На лице Юрия проступило замешательство. Устрашенный, он уставился на монаха.

– Откуда тебе ведомо, о чем писал мне Кирилл с Белоозера? Точно теми же словами…

– Не знаю, о чем писал тебе старец, – покачал головой иконник.

Князь прикрыл лицо ладонью, сгорбился, оплыл на кресле и долго молчал. Наконец распрямился:

– Младший Митя лишь на днях оправился от болезни. Помолись о моем сыне, Андрей. И обо мне помолись. Каменщиков тотчас велю свезти в Псков. Не могу допустить, чтоб отсюда они в Москву пошли… – Он оглянулся на потемневшее оконце. – Останься на ночь в хоромах, а с утра ступай на епископский двор.
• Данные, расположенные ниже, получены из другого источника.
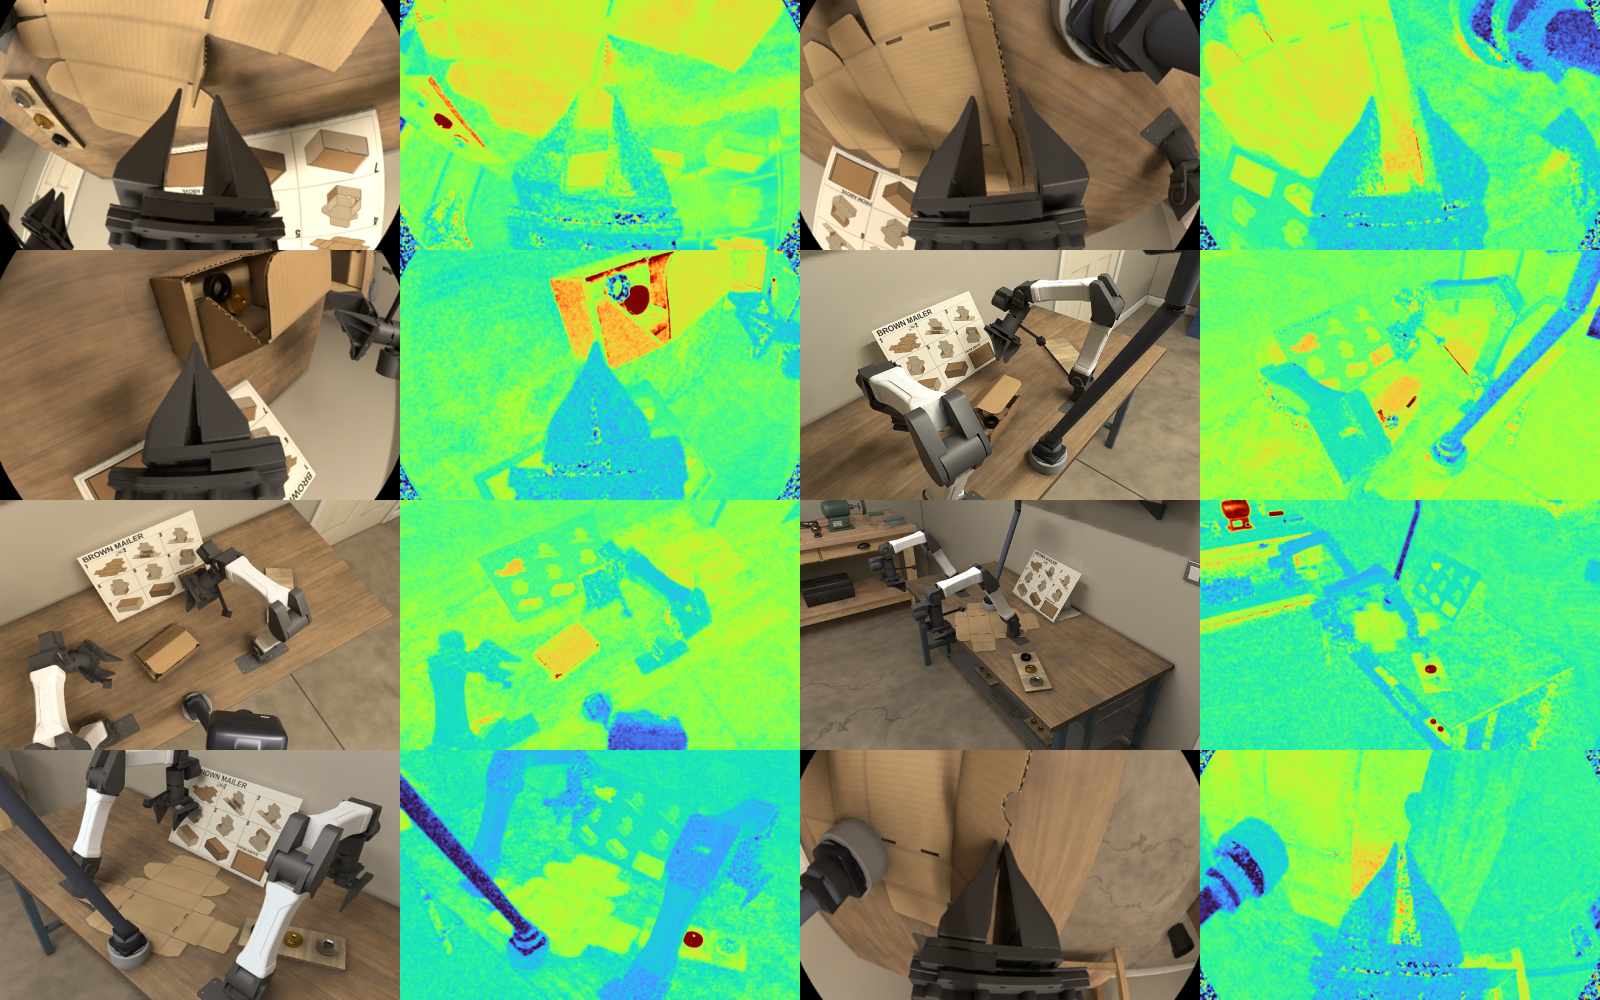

Там устрою тебя и дружинников твоих для работы… Только не медли, прошу. Новую церковь Никон освящать будет на память Сергия, в сентябре. К Успенью с иконостасом справишься?

– К празднику грех не справиться.

…Тяжелая воротина с тягучим скрипом отползла в сторону, явив взорам заросший крапивой, лебедой и лопухами двор.

– Принимай хозяйство, чернец, – гаркнул княжий служилец, сотник Федорко, позвякивая ключами от громадного навесного замка, скреплявшего ворота. Сотник был тугоух после удара шестопером по шлему в какой-то из битв и оглушал всех прочих громогласием. – Тут тебе не по чину, да князь тебя жаловал хоромами. На запустенье не зыркай, холопы почистят, враз оживят. А владыки у нас, в Звенигороде, нету свово. Был да сплыл. Прежний митрополит Куприян не почел нужным нового поставить. По наговору великого князя, а то! Чтоб наш князь не зазирался, знамо.